Berry’s team grew from just three people to sixteen and is now split into four separate divisions: CRM automation, CRM analytics, CRM platform, and CRM business intelligence.
“Their scopes range from analyses of billions of records of data over a year or more of activity, to simply understanding why people did or did not buy in the past week,” Berry says. “Anything that improves the experience of our customers.”
The CRM automation group is responsible for developing segmentation for email campaigns and other marketing channels, including direct mail, social media, and on-site targeting. Then it’s up to the CRM analytics team to analyze the customer database to gain insight into what customers are interested in, or how they responded to marketing efforts, to help shape the next campaign.

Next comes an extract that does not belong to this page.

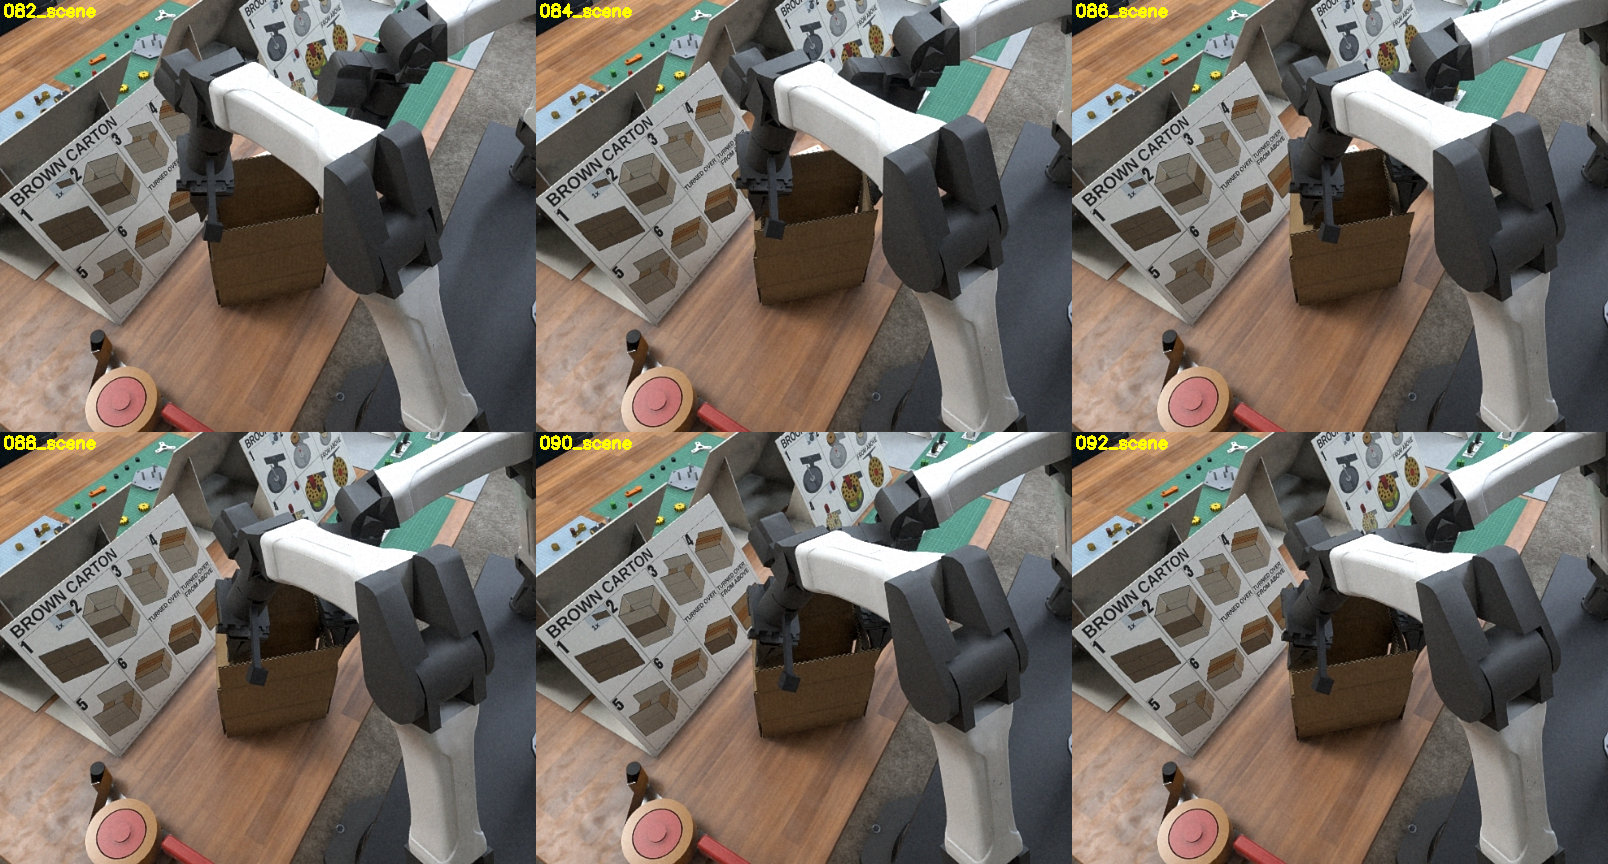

The CRM platform team creates proprietary software programs in-house to track and manage workload and campaign requests, and the business intelligence team is charged with gleaning the information to create and deliver interactive reports to marketing communications. It’s Berry’s job to ensure that all of the teams are working in tandem, on time, and on brand.
Before the holidays, for example, Shutterfly sends out holiday-card offers using photos a person has used in a previous transaction. The emails allow customers to “visualize” a future purchase, as well as feel a sense of urgency to take advantage of the deal on the table. This season, the CRM technology team combined those tactics with email open times data from Experian. That’s where the science comes in.
“We form a hypothesis with a specific list and, say, we predict a 10 percent open rate,” explains Berry. “What we would do is send the email about an hour before the preferred time for the email. And we saw above the 10 percent that we predicted.”
The team also tests various email subject lines, email copy, and different product offers (say, 25 percent off versus $25 off an order). Then, they wait to see which segment of customers responds to which emails best.
“We’ll look at everything we can get our hands on: bounce rates, open rates, clicks, conversions, how much money is spent, etcetera,” Berry says. “Then it gets even more detailed: Did they upload any photos? Download our app for the iPhone? How much time did they spend on the page?”
Lessons Learned
It’s a lot of testing and learning, much like Berry’s trajectory into the tech world. After college, he went to law school and dropped out, then worked for a time in the magazine industry. He later cofounded a website development company, but its unsustainable business model resulted in bankruptcy. At various other points, Berry worked for an ad agency, other tech firms, and was unemployed.
When he witnessed the dot-com crash, Berry saw an opportunity to expand his skills in database marketing, a decision that led him to Apple, eBay, PayPal, and eventually, Shutterfly. Receiving his MBA provided a launchpad to his leadership philosophy, he says.
“I think it’s important for everyone, especially young people, to know that they are probably going to fail at some point,” Berry says. “But you really only fail if you learn nothing from your experiences. I learned what it meant to be hungry and developed the intense desire to work, to prove myself. I learned to find positives when they were hard to find. I learned how to lead.”
Berry encourages his team to challenge the status quo and to embrace the constant change that comes with technological innovation. Discovering new ways to perform better, he believes, is the best part of his job.
“My team is as close to the industry as you can get, so if they come up with an idea, we work to figure out if we can implement it,” Berry says. “The only way you are going to flawlessly send out a hundred different emails to tens of millions of people in a week—and know what worked and what didn’t—is by using technology. I spend at least an hour a week thinking about what could be.”